A handy rule: 307 = '302, but don't touch the method'. 308 = '301, but don't touch the method'. For permanent moves with method preservation — use 308. For temporary — use 307.

307 vs 302 vs 308 vs 301: key differences

The four redirect codes differ along two axes: permanence and HTTP method preservation.

  • 301 Moved Permanently — permanent redirect, transfers link equity. Method should technically be preserved, but browsers downgrade POST→GET (behavior inherited from HTTP/1.0).
  • 302 Found (Temporary) — temporary redirect, no link equity transfer. Method is de-facto changed POST→GET in most browsers.
  • 307 Temporary Redirect — temporary redirect, no link equity transfer. Method is strictly preserved (POST stays POST).
  • 308 Permanent Redirect — permanent redirect, transfers link equity. Method is strictly preserved. The API/form-friendly equivalent of 301.
308 is supported by all modern browsers (Chrome 36+, Firefox 18+, Edge, Safari 7.1+), but some legacy HTTP clients and proxies do not recognize it. For maximum compatibility in legacy environments, use 307 instead.

When to use 307

  • HTTPS upgrade for POST requests: when a site accepts forms over HTTP and needs to redirect them to HTTPS without losing the request body.
  • API redirects during temporary endpoint migration: when a client sends PUT/PATCH/DELETE and you need to temporarily route traffic to another host or API version.
  • Load balancing and failover: when a node goes down, route requests to a standby server preserving the original method.
  • Geolocation redirects: temporarily route users to a regional version while preserving POST method for form submissions.
  • A/B testing for forms: temporarily route a portion of POST traffic to a test variant without changing the method.
  • Maintenance windows: preserve POST requests while the primary URL undergoes maintenance.
Never use 307 for permanent moves — search engines will not transfer link equity, and the old URL will remain indexed. For permanent moves with method preservation use 308; without — use 301.

307 redirect and SEO

From a search engine perspective, 307 is a temporary redirect. Google and Bing do not transfer link equity (PageRank) through 307: the original URL stays indexed, the destination does not gain additional authority. If a 307 remains in place long enough (several months), Google may reassess it as permanent — similar to how it treats a long-standing 302.
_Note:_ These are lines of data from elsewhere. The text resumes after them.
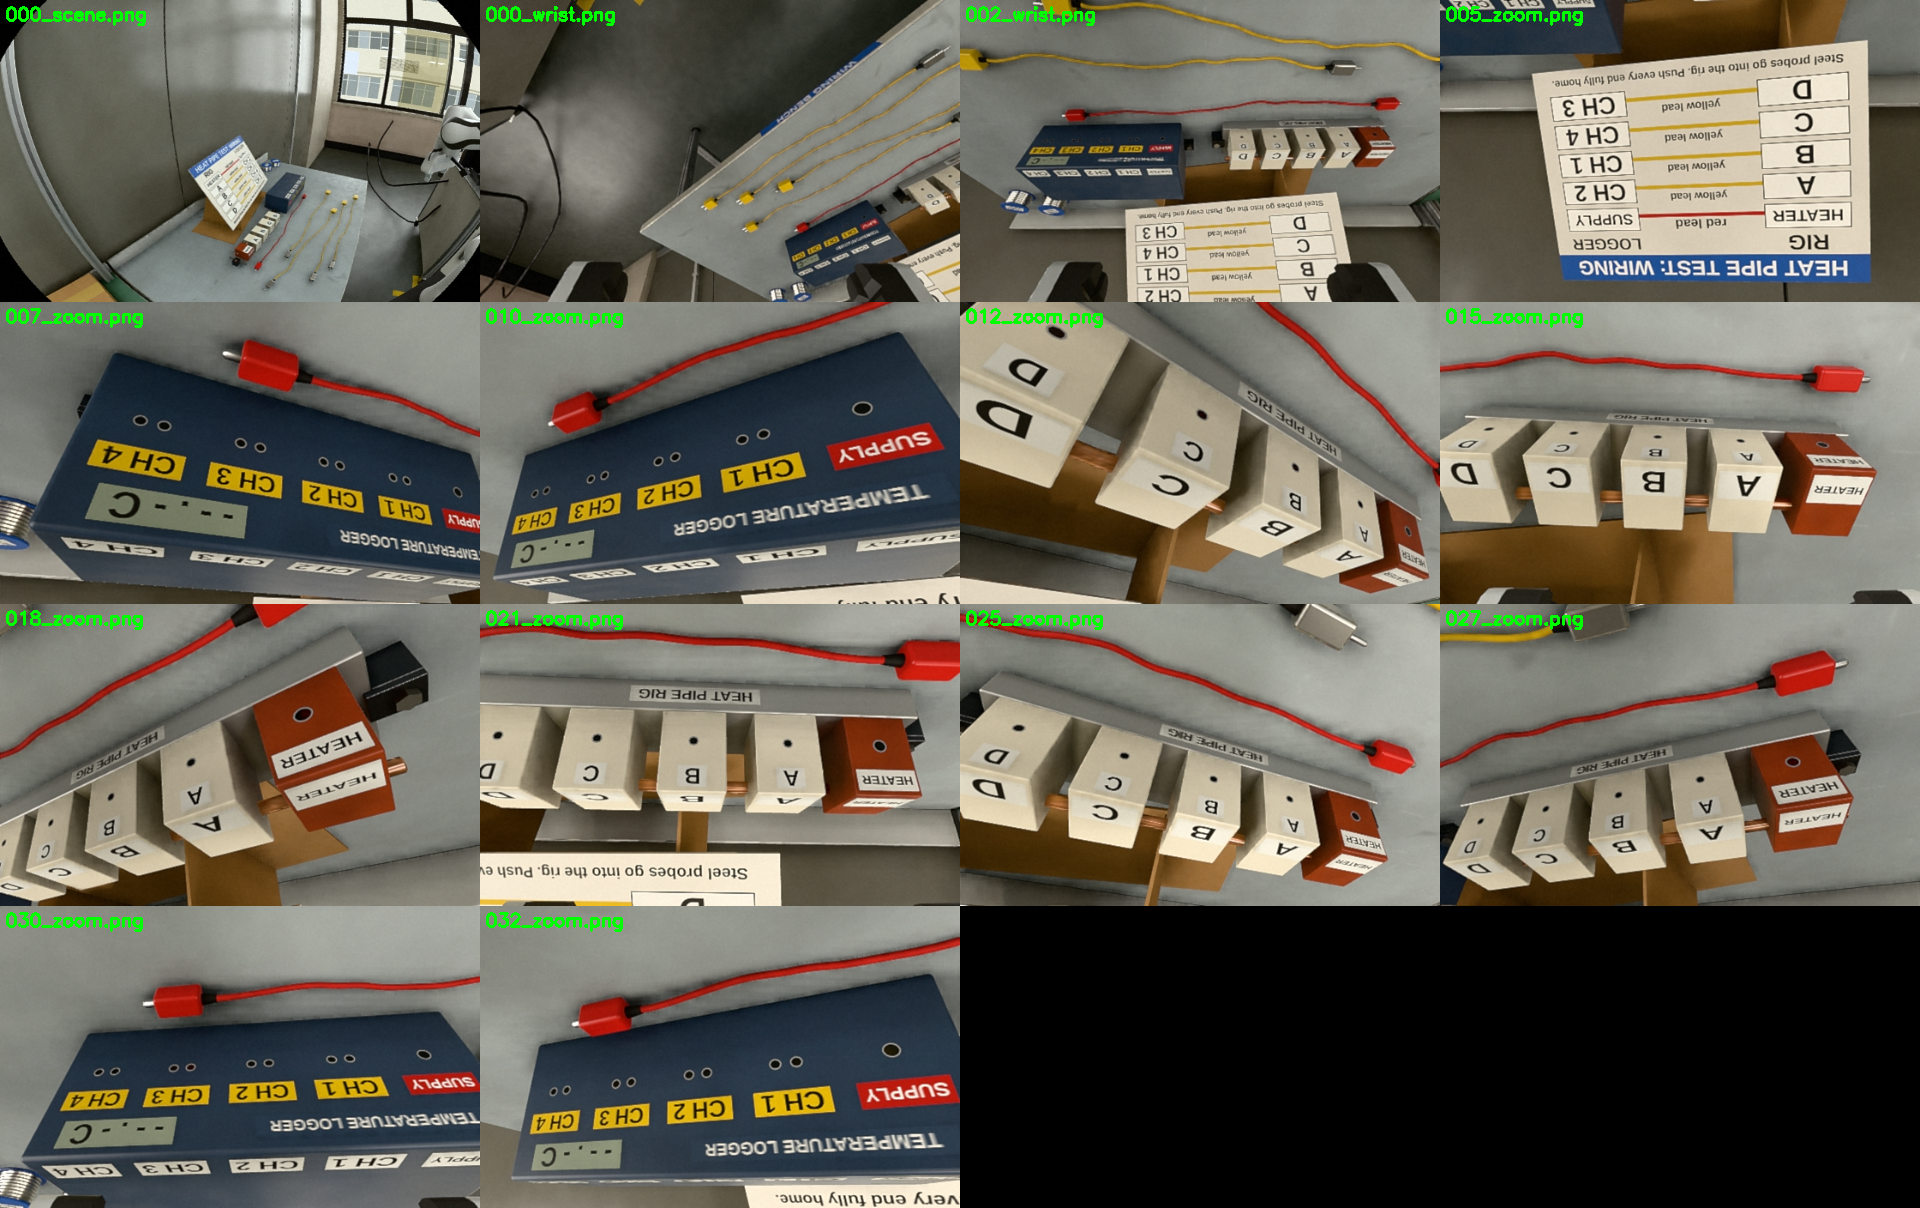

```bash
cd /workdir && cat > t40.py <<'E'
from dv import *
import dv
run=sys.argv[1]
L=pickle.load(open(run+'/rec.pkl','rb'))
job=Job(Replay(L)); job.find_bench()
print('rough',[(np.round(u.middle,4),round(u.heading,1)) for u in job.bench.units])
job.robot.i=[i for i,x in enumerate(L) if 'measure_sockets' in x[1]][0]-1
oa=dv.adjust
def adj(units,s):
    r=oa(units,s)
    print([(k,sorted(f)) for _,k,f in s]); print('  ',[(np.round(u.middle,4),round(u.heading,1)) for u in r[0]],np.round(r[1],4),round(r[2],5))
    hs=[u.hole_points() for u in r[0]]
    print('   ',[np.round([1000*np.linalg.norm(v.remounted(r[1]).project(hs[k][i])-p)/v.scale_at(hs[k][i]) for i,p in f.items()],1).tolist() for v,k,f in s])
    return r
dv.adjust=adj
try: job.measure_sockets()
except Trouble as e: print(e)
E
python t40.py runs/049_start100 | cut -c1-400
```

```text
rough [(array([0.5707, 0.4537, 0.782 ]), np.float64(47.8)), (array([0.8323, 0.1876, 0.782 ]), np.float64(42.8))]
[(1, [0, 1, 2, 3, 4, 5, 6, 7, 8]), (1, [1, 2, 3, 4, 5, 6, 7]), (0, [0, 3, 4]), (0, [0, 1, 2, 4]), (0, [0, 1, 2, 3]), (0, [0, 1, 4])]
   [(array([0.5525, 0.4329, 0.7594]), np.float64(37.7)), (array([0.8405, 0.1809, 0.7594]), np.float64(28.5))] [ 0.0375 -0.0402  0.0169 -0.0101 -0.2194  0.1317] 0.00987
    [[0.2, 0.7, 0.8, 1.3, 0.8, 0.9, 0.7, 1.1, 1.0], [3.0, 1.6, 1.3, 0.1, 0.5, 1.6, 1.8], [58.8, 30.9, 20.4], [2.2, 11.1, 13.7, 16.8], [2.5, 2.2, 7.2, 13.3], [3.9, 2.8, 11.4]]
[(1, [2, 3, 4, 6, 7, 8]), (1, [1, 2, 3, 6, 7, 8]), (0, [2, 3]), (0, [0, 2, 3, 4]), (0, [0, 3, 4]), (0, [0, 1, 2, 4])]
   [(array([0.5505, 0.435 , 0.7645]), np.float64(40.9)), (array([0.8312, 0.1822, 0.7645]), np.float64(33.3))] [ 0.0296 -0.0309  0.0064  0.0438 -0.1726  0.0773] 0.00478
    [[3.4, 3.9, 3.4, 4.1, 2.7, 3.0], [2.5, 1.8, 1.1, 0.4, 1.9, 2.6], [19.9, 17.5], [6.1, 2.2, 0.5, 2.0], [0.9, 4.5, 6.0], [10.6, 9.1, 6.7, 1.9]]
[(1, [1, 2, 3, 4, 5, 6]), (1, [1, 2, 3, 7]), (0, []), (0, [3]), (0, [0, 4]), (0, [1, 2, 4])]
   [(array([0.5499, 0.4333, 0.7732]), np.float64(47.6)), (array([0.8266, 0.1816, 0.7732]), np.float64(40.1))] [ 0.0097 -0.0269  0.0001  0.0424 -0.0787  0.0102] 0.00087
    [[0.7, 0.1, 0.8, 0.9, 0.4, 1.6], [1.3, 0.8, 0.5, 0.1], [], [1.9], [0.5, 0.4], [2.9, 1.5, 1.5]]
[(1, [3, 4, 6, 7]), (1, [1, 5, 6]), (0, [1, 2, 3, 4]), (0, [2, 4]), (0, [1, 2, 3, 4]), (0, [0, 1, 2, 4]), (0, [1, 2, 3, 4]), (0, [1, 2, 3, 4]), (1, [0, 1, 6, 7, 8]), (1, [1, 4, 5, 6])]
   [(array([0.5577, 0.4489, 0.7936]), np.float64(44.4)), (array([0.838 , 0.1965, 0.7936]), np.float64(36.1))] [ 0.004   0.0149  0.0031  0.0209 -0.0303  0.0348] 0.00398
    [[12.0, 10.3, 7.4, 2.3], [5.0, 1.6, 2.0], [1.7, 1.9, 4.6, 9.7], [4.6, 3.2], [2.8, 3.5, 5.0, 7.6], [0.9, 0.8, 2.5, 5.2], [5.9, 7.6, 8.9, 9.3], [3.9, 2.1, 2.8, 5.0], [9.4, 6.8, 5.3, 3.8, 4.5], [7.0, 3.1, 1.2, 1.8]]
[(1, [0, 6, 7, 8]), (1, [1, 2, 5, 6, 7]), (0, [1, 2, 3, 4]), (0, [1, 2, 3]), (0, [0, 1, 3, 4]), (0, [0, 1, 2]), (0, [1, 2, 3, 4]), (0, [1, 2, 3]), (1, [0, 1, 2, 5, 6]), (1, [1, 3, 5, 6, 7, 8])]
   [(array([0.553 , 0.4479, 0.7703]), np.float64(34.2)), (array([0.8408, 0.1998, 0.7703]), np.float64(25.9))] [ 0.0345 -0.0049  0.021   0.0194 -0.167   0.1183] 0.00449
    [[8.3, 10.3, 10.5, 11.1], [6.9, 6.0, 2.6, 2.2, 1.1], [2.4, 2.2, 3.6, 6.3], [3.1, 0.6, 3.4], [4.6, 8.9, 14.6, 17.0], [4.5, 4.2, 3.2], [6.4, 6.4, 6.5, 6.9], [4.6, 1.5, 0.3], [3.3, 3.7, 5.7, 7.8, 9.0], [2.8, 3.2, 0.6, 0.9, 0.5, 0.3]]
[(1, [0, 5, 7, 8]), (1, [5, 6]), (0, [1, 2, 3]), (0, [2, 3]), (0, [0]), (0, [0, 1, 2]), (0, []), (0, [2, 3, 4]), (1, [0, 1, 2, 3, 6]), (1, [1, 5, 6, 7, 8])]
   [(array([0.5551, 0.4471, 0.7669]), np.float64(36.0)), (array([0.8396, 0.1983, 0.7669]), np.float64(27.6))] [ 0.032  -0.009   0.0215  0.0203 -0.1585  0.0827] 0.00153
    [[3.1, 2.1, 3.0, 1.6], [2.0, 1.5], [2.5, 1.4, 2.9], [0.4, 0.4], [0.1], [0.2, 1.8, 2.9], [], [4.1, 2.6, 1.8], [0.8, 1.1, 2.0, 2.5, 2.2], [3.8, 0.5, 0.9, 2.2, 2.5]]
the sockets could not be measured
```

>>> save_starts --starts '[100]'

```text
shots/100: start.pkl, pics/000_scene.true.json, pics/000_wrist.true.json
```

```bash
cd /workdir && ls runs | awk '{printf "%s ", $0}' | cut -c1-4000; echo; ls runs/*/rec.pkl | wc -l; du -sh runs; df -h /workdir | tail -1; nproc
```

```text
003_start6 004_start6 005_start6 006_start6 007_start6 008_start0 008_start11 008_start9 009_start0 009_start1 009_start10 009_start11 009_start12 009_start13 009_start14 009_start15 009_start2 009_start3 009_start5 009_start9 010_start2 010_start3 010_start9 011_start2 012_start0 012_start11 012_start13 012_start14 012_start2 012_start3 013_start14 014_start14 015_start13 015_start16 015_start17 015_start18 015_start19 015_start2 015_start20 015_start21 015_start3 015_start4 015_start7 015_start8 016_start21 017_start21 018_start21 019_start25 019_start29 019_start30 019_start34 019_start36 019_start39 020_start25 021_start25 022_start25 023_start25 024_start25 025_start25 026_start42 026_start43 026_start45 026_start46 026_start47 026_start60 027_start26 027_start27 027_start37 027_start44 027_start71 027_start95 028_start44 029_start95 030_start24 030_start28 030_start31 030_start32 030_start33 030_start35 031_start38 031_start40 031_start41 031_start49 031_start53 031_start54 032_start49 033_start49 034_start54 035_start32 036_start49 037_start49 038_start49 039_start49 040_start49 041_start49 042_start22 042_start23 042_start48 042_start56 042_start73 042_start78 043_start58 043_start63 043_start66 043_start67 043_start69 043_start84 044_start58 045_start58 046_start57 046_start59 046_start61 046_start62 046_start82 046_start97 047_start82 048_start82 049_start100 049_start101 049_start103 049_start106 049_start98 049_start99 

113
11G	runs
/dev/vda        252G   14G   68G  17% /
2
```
In practice, 307 appears in SEO audits in two contexts: HTTPS redirects (correct for POST, but 301 is preferred for regular GET pages) and redirect chains. Every extra hop in a chain — whether 307, 302, or 301 — adds latency and can hurt LCP. Keep chains to no more than two hops.

For regular HTML pages (GET requests), 302 and 307 are identical from an SEO standpoint — both temporary, both pass no link equity. The choice matters only when dealing with POST, PUT, or PATCH requests.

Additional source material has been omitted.